No news organization except O'Dwyer's has ever mentioned the existence of PR Seminar, although more than 25 major media have attended it including editors from the New York Times, Wall Street Journal, Fortune, Financial Times, National Public Radio, ProPublica, etc.
An ethics committee member of the Society of Professional Journalists said this relationship (link, sub req'd) of Big PR and Big Press breaks at least ten articles of the SPJ Code.
Will this be the year that Chris Matthews, whose motto is, "Tell me something I don?t know," breaks this journalistic logjam!?
Another coincidence is that the PR Society conference this year is at the JW Marriott Orlando Grande Lakes hotel Oct. 15-18.
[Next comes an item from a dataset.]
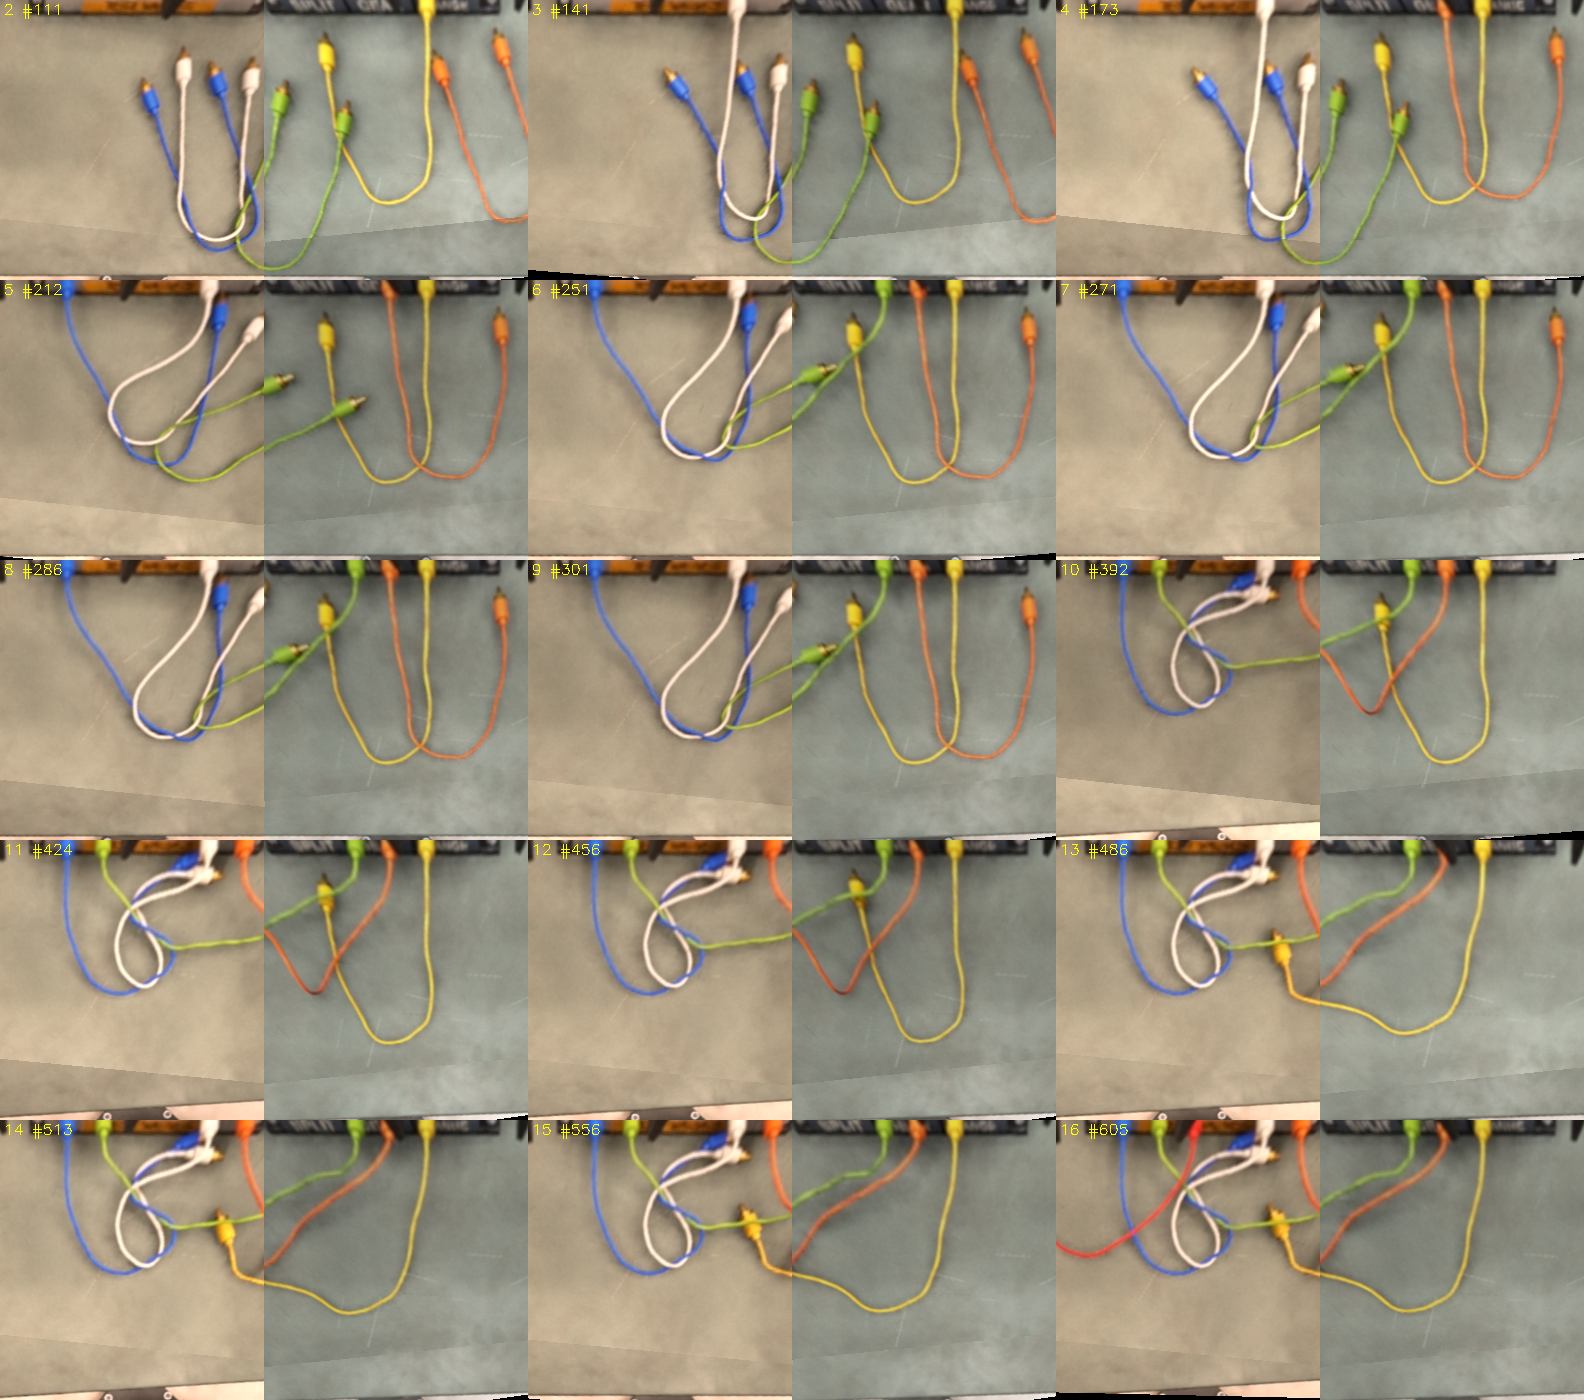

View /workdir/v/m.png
We're wondering how much work we have to do to get hearing assistance in covering the Assembly and conference. Maybe Kathleen Matthews will help us. This assistance was improperly denied to us in 2009.
Arthur Yann, VP-PR of PRSA, says we will have to wait until August to find out whether we are "credentialed" for either one.
He can deny credentialing for any or no reason since credentialing is on a "case-by-case" basis, says the Society's media policy.